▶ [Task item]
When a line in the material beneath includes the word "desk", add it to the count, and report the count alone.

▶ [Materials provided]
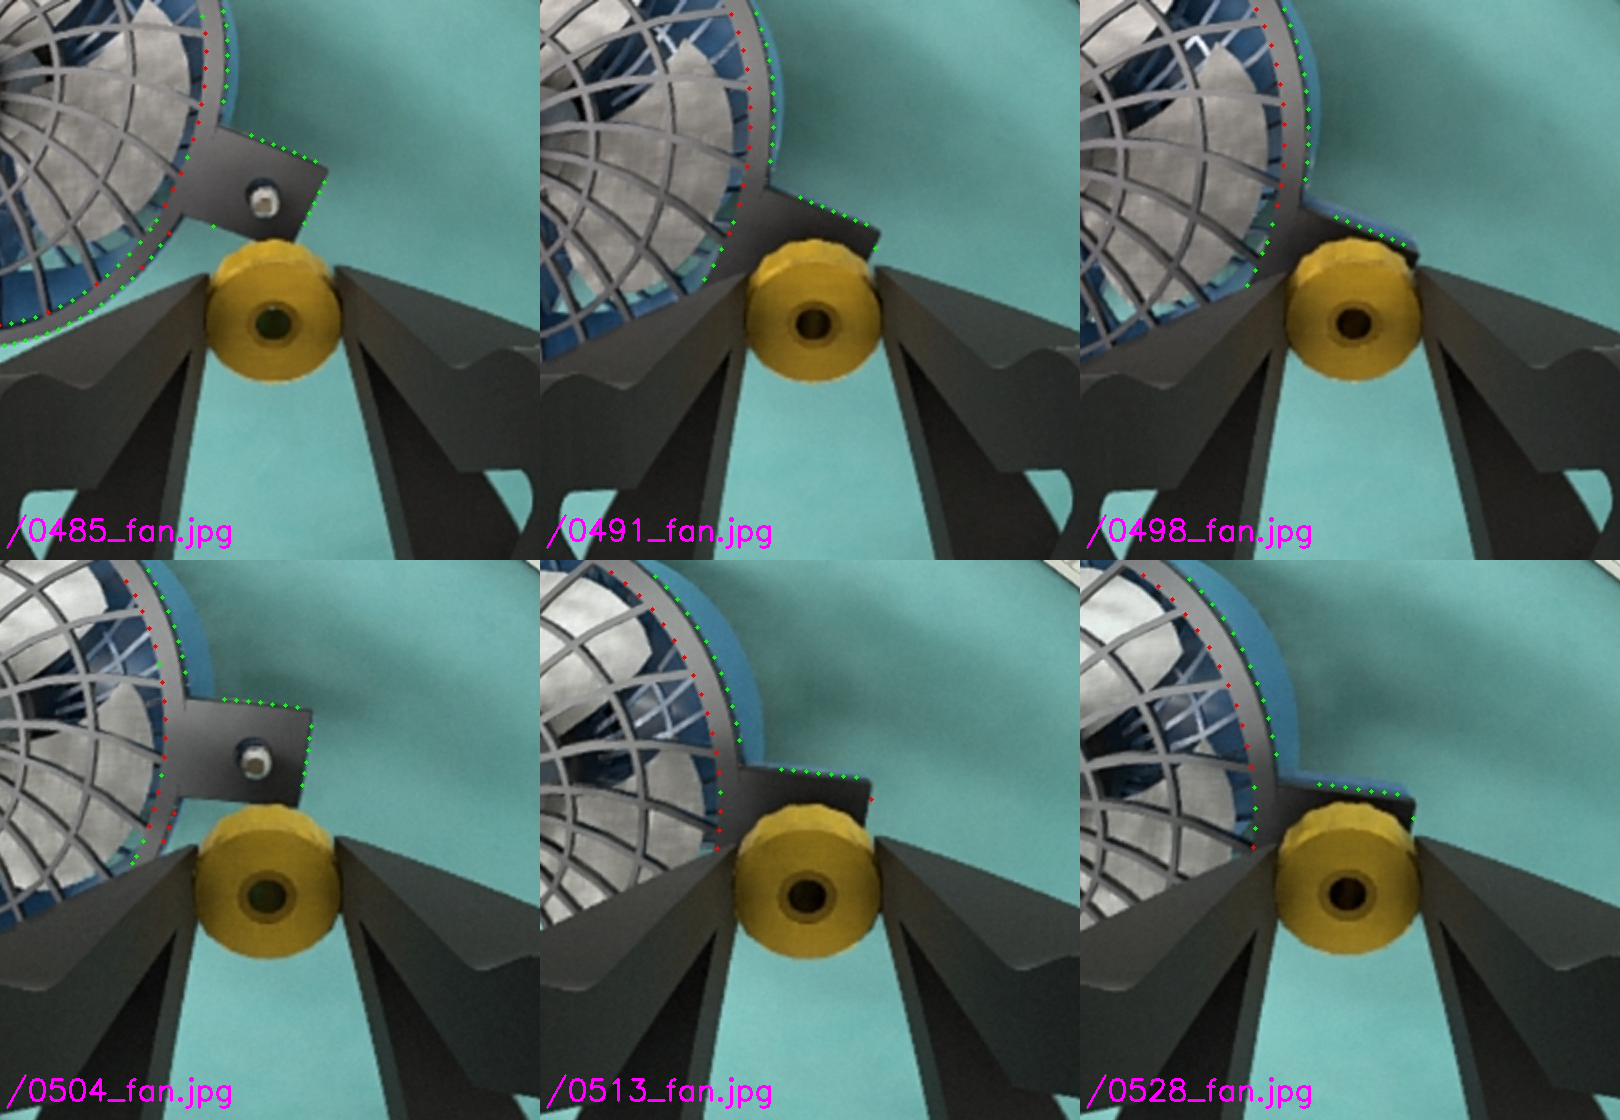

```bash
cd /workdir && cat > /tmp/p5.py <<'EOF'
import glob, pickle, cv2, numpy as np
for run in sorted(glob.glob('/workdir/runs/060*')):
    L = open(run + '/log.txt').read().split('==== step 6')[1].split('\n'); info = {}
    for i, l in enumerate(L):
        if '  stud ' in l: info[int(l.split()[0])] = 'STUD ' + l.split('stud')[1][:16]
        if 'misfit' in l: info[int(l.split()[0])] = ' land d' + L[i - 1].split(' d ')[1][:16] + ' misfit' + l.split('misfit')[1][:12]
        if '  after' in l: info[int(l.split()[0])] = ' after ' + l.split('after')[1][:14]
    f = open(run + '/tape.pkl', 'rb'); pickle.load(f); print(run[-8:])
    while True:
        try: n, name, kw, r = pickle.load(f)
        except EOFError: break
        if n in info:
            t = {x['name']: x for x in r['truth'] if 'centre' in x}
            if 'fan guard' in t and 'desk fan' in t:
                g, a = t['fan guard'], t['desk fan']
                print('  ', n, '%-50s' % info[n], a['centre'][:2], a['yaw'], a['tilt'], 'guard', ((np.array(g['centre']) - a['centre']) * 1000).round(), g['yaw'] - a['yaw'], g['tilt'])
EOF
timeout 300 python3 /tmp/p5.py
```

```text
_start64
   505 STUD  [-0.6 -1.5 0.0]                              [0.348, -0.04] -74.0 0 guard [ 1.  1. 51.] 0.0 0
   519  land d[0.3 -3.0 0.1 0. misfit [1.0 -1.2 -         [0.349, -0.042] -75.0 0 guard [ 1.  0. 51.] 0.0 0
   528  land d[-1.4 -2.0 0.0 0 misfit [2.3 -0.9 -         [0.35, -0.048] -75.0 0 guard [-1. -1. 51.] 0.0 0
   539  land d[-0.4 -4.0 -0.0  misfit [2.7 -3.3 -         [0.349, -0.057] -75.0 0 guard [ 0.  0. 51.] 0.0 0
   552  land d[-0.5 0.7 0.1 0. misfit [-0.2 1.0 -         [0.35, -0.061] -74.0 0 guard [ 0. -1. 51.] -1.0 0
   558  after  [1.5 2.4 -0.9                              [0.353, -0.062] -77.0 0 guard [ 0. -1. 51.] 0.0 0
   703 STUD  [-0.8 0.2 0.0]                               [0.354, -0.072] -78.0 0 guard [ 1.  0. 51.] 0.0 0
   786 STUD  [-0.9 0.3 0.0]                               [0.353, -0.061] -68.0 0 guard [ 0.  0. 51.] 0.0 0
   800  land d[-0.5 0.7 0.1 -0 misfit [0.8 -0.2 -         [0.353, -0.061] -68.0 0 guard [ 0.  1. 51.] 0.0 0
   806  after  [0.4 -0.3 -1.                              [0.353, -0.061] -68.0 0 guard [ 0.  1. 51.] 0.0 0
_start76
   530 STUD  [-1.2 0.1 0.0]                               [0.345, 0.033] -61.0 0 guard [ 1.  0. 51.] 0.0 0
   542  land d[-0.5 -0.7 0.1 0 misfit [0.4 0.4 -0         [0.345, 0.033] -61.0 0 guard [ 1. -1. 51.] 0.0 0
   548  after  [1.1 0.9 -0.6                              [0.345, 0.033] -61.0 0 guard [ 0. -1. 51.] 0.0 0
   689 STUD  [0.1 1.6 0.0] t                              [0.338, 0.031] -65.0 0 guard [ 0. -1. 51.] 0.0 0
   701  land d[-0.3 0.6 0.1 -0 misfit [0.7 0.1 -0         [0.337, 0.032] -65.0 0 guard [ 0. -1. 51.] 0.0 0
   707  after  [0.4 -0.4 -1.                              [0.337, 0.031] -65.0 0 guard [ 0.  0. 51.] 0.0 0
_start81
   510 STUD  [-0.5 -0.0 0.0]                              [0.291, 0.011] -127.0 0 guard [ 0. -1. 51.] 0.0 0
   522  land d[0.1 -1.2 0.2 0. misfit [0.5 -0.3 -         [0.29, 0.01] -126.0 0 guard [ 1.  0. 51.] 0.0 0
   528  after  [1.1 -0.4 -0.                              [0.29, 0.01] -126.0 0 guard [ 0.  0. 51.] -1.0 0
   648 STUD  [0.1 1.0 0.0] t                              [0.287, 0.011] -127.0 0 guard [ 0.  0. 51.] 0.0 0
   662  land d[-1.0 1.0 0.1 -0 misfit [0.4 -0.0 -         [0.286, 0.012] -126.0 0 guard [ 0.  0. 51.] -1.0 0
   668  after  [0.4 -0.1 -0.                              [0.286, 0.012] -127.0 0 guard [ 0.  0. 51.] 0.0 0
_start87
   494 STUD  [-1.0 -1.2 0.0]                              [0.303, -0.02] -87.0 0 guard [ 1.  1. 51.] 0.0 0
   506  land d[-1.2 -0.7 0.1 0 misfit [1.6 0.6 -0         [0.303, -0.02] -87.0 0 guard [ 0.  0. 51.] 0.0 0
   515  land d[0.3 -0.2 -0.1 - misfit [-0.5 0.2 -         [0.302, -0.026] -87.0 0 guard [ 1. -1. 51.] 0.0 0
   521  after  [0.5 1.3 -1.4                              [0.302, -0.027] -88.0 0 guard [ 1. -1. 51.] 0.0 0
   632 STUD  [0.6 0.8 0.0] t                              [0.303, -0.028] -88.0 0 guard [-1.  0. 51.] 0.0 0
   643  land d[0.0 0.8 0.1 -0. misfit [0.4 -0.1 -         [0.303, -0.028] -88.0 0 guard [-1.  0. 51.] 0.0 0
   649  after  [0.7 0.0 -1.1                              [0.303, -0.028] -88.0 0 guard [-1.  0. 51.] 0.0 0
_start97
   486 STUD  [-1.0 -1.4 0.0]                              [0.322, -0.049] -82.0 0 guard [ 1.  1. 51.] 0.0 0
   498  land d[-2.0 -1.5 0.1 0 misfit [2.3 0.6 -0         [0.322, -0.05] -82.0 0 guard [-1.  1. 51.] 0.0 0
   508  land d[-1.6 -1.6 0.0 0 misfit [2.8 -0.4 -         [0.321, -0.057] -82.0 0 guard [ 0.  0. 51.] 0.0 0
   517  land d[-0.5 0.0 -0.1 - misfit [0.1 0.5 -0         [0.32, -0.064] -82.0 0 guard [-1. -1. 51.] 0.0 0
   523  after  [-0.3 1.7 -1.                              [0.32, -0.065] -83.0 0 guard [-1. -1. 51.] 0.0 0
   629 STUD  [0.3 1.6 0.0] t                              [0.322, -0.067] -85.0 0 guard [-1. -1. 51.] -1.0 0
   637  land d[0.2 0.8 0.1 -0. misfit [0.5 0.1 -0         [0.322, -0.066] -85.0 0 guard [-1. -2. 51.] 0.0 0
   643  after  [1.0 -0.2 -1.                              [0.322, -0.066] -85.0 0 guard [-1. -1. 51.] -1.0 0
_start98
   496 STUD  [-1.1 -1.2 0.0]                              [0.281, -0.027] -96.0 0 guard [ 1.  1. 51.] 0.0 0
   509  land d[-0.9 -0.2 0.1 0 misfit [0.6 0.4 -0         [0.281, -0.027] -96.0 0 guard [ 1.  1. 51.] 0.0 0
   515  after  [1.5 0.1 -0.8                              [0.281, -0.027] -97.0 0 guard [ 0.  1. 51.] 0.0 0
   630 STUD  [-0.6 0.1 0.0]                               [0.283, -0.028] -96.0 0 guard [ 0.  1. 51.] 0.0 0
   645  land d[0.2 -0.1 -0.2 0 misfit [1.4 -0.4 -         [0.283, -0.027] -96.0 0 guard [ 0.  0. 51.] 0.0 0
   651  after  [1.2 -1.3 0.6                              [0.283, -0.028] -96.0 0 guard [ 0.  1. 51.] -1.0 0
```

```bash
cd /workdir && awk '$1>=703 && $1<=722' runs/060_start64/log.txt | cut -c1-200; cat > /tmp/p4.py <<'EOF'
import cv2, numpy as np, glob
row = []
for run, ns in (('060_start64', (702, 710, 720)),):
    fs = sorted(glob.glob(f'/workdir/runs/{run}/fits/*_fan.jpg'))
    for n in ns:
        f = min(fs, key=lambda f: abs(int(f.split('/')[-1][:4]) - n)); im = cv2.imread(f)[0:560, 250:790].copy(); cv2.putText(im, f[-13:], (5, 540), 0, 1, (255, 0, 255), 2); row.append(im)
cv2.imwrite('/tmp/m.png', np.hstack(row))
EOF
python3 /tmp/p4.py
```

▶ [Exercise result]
2